Leggo questo post di Dino Ameduni per Valigia Blu, e mi sento talmente d’accordo con lui da volerne scrivere.
Un paio di settimane fa ero al supermercato ed incontro un mio amico che, mentre tasta mele e pere, mi dice: “Oh, ma tu non hai una vita tua? Quando mi collego a Facebook trovo una montagna di aggiornamenti tuoi”.
Lui è idraulico, passa tutta la sua giornata tra bidet, lavelli e tubature: probabilmente si collega alla rete di sera, mentre aspetta che la cena sia pronta e prima di sprofondare sul divano davanti alla televisione. Io sto 16/18 ore al giorno davanti al computer per lavoro: già questo crea una divergenza sostanziale nel rapporto con l’on-line, un panorama in cui la televisione è al massimo un sottofondo di immagini col volume sul “mute”.
Ma la cosa che mi crea un imbizzarrimento emotivo (e anche un po’ culturale) è l’associazione tra l’iperconnessione e la vita fasulla, o la solitudine, o l’alienazione sociale.

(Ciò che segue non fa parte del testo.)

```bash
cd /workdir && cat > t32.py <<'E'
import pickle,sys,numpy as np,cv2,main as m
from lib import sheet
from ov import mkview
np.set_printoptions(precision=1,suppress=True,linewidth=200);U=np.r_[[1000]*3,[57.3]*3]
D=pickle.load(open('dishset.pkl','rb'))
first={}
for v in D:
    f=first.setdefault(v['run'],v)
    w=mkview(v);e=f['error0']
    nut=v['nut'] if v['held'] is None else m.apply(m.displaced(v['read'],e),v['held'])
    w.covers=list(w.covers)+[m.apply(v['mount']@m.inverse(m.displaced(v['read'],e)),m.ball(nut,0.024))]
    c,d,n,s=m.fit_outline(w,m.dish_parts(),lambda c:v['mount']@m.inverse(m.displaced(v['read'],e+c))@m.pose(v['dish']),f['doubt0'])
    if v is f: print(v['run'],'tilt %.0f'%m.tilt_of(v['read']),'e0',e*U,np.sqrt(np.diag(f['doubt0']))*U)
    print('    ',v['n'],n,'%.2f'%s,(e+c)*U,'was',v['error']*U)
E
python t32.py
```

La rete, oltre ad essere la mia principale fonte d’informazione e di contatto professionale, è anche uno strepitoso strumento di selezione delle affinità per contenuto. Sul web ho incontrato persone con le quali, per differenze geografiche o lontananza di abitudini e frequentazioni, non sarei mai entrata in contatto nella vita off-line: la perdita umana sarebbe stata immane, una sottrazione sconosciuta ma dal prezzo elevatissimo.
Amicizie, rapporti e legami che nascono sui pensieri e non su mille altre stronzate, e si alimentano con lo sharing continuo che ti fa sentire al bar anche quando ti stai fracassando di lavoro in ufficio.
Nel mio caso, poi, l’iperconnessione è anche sopravvivenza e terapia: chi segue le avventure della Minchia Spa sa di cosa parlo. Un buco nero della quotidianità che, condiviso, diventa umorismo noir, solidarietà, intrattenimento, cabaret (e tra poco anche un libro).
Come dice Doonie, una bella punturina gengivale alle ipocrisie delle relazioni.
Non sono una nativa digitale, ma una topa digitale illetterata e piuttosto entusiasta del mio bisogno di wi-fi.